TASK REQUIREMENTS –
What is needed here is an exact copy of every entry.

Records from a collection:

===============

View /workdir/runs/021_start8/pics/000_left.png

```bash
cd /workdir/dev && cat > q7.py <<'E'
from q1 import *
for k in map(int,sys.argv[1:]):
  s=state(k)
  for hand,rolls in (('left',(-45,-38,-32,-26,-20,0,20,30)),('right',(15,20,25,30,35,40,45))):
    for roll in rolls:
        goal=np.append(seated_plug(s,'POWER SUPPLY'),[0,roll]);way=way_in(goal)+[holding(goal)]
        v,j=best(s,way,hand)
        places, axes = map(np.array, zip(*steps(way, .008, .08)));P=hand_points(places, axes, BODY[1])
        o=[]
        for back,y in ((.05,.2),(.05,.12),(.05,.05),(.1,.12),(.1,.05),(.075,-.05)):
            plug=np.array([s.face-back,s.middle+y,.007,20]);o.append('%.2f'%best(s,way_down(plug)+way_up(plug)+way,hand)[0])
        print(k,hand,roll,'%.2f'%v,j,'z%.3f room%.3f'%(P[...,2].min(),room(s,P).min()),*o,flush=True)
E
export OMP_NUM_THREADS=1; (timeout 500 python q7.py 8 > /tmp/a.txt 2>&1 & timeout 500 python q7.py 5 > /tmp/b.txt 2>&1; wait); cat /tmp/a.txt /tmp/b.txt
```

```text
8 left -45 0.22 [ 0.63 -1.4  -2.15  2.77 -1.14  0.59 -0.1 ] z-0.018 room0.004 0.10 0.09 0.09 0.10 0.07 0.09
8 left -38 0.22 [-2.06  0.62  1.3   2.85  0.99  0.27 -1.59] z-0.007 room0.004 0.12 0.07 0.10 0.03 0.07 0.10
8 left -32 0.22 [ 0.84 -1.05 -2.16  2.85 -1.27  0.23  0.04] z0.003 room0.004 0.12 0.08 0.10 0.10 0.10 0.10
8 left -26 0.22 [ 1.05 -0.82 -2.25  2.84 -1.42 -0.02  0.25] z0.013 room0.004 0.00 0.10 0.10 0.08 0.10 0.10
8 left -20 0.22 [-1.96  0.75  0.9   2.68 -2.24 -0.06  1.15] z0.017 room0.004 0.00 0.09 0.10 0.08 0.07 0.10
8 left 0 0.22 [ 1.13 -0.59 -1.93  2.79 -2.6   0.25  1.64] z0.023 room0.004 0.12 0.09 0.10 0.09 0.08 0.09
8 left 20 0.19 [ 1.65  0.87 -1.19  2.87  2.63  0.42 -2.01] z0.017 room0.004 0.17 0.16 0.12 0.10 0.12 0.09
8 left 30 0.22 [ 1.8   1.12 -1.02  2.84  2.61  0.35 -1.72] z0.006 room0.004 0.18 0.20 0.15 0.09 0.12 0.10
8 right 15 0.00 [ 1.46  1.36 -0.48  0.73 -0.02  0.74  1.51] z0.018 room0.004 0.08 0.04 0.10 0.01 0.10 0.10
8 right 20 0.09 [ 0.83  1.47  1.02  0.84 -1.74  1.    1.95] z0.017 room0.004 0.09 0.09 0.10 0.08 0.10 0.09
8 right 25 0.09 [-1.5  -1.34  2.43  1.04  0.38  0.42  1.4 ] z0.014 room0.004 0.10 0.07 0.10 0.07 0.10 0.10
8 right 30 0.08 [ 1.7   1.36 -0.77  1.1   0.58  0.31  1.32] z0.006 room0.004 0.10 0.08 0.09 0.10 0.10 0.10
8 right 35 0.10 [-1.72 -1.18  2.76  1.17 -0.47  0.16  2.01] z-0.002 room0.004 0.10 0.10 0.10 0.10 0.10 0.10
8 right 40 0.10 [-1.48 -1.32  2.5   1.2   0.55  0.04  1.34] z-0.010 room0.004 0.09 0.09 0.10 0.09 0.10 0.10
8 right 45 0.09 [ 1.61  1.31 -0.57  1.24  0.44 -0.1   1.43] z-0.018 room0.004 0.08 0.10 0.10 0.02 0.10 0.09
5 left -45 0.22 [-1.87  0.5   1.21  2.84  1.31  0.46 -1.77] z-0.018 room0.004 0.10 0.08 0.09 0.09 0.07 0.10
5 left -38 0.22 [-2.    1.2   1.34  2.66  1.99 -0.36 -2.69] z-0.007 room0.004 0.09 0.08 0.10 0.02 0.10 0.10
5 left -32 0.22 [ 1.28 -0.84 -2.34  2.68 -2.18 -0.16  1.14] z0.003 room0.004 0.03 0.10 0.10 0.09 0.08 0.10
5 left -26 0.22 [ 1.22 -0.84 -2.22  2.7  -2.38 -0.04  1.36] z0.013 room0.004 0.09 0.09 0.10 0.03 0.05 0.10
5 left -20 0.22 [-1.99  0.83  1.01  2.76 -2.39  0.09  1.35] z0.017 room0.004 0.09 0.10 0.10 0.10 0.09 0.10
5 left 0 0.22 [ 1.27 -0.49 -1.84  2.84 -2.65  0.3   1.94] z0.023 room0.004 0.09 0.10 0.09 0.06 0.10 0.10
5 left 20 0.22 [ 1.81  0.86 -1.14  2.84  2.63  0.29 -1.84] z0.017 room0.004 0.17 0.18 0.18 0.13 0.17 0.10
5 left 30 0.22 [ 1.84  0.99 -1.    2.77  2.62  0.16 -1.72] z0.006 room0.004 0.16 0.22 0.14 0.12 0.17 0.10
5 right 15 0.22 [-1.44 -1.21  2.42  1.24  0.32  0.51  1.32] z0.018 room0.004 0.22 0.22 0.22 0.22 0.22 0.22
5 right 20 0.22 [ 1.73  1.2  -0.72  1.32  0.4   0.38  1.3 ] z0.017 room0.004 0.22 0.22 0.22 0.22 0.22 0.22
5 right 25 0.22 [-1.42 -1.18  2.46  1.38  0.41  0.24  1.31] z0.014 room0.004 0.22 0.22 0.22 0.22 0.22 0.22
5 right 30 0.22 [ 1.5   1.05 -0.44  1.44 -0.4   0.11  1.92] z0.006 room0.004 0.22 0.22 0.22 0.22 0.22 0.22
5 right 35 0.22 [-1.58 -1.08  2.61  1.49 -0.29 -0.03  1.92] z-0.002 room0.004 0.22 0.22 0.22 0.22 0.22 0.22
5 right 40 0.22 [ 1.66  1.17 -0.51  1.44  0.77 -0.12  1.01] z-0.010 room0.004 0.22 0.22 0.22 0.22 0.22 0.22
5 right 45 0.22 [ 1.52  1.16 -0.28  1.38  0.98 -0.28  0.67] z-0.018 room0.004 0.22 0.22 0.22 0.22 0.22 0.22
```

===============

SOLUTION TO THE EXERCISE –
View /workdir/runs/021_start8/pics/000_left.png

```bash
cd /workdir/dev && cat > q7.py <<'E'
from q1 import *
for k in map(int,sys.argv[1:]):
  s=state(k)
  for hand,rolls in (('left',(-45,-38,-32,-26,-20,0,20,30)),('right',(15,20,25,30,35,40,45))):
    for roll in rolls:
        goal=np.append(seated_plug(s,'POWER SUPPLY'),[0,roll]);way=way_in(goal)+[holding(goal)]
        v,j=best(s,way,hand)
        places, axes = map(np.array, zip(*steps(way, .008, .08)));P=hand_points(places, axes, BODY[1])
        o=[]
        for back,y in ((.05,.2),(.05,.12),(.05,.05),(.1,.12),(.1,.05),(.075,-.05)):
            plug=np.array([s.face-back,s.middle+y,.007,20]);o.append('%.2f'%best(s,way_down(plug)+way_up(plug)+way,hand)[0])
        print(k,hand,roll,'%.2f'%v,j,'z%.3f room%.3f'%(P[...,2].min(),room(s,P).min()),*o,flush=True)
E
export OMP_NUM_THREADS=1; (timeout 500 python q7.py 8 > /tmp/a.txt 2>&1 & timeout 500 python q7.py 5 > /tmp/b.txt 2>&1; wait); cat /tmp/a.txt /tmp/b.txt
```

```text
8 left -45 0.22 [ 0.63 -1.4  -2.15  2.77 -1.14  0.59 -0.1 ] z-0.018 room0.004 0.10 0.09 0.09 0.10 0.07 0.09
8 left -38 0.22 [-2.06  0.62  1.3   2.85  0.99  0.27 -1.59] z-0.007 room0.004 0.12 0.07 0.10 0.03 0.07 0.10
8 left -32 0.22 [ 0.84 -1.05 -2.16  2.85 -1.27  0.23  0.04] z0.003 room0.004 0.12 0.08 0.10 0.10 0.10 0.10
8 left -26 0.22 [ 1.05 -0.82 -2.25  2.84 -1.42 -0.02  0.25] z0.013 room0.004 0.00 0.10 0.10 0.08 0.10 0.10
8 left -20 0.22 [-1.96  0.75  0.9   2.68 -2.24 -0.06  1.15] z0.017 room0.004 0.00 0.09 0.10 0.08 0.07 0.10
8 left 0 0.22 [ 1.13 -0.59 -1.93  2.79 -2.6   0.25  1.64] z0.023 room0.004 0.12 0.09 0.10 0.09 0.08 0.09
8 left 20 0.19 [ 1.65  0.87 -1.19  2.87  2.63  0.42 -2.01] z0.017 room0.004 0.17 0.16 0.12 0.10 0.12 0.09
8 left 30 0.22 [ 1.8   1.12 -1.02  2.84  2.61  0.35 -1.72] z0.006 room0.004 0.18 0.20 0.15 0.09 0.12 0.10
8 right 15 0.00 [ 1.46  1.36 -0.48  0.73 -0.02  0.74  1.51] z0.018 room0.004 0.08 0.04 0.10 0.01 0.10 0.10
8 right 20 0.09 [ 0.83  1.47  1.02  0.84 -1.74  1.    1.95] z0.017 room0.004 0.09 0.09 0.10 0.08 0.10 0.09
8 right 25 0.09 [-1.5  -1.34  2.43  1.04  0.38  0.42  1.4 ] z0.014 room0.004 0.10 0.07 0.10 0.07 0.10 0.10
8 right 30 0.08 [ 1.7   1.36 -0.77  1.1   0.58  0.31  1.32] z0.006 room0.004 0.10 0.08 0.09 0.10 0.10 0.10
8 right 35 0.10 [-1.72 -1.18  2.76  1.17 -0.47  0.16  2.01] z-0.002 room0.004 0.10 0.10 0.10 0.10 0.10 0.10
8 right 40 0.10 [-1.48 -1.32  2.5   1.2   0.55  0.04  1.34] z-0.010 room0.004 0.09 0.09 0.10 0.09 0.10 0.10
8 right 45 0.09 [ 1.61  1.31 -0.57  1.24  0.44 -0.1   1.43] z-0.018 room0.004 0.08 0.10 0.10 0.02 0.10 0.09
5 left -45 0.22 [-1.87  0.5   1.21  2.84  1.31  0.46 -1.77] z-0.018 room0.004 0.10 0.08 0.09 0.09 0.07 0.10
5 left -38 0.22 [-2.    1.2   1.34  2.66  1.99 -0.36 -2.69] z-0.007 room0.004 0.09 0.08 0.10 0.02 0.10 0.10
5 left -32 0.22 [ 1.28 -0.84 -2.34  2.68 -2.18 -0.16  1.14] z0.003 room0.004 0.03 0.10 0.10 0.09 0.08 0.10
5 left -26 0.22 [ 1.22 -0.84 -2.22  2.7  -2.38 -0.04  1.36] z0.013 room0.004 0.09 0.09 0.10 0.03 0.05 0.10
5 left -20 0.22 [-1.99  0.83  1.01  2.76 -2.39  0.09  1.35] z0.017 room0.004 0.09 0.10 0.10 0.10 0.09 0.10
5 left 0 0.22 [ 1.27 -0.49 -1.84  2.84 -2.65  0.3   1.94] z0.023 room0.004 0.09 0.10 0.09 0.06 0.10 0.10
5 left 20 0.22 [ 1.81  0.86 -1.14  2.84  2.63  0.29 -1.84] z0.017 room0.004 0.17 0.18 0.18 0.13 0.17 0.10
5 left 30 0.22 [ 1.84  0.99 -1.    2.77  2.62  0.16 -1.72] z0.006 room0.004 0.16 0.22 0.14 0.12 0.17 0.10
5 right 15 0.22 [-1.44 -1.21  2.42  1.24  0.32  0.51  1.32] z0.018 room0.004 0.22 0.22 0.22 0.22 0.22 0.22
5 right 20 0.22 [ 1.73  1.2  -0.72  1.32  0.4   0.38  1.3 ] z0.017 room0.004 0.22 0.22 0.22 0.22 0.22 0.22
5 right 25 0.22 [-1.42 -1.18  2.46  1.38  0.41  0.24  1.31] z0.014 room0.004 0.22 0.22 0.22 0.22 0.22 0.22
5 right 30 0.22 [ 1.5   1.05 -0.44  1.44 -0.4   0.11  1.92] z0.006 room0.004 0.22 0.22 0.22 0.22 0.22 0.22
5 right 35 0.22 [-1.58 -1.08  2.61  1.49 -0.29 -0.03  1.92] z-0.002 room0.004 0.22 0.22 0.22 0.22 0.22 0.22
5 right 40 0.22 [ 1.66  1.17 -0.51  1.44  0.77 -0.12  1.01] z-0.010 room0.004 0.22 0.22 0.22 0.22 0.22 0.22
5 right 45 0.22 [ 1.52  1.16 -0.28  1.38  0.98 -0.28  0.67] z-0.018 room0.004 0.22 0.22 0.22 0.22 0.22 0.22
```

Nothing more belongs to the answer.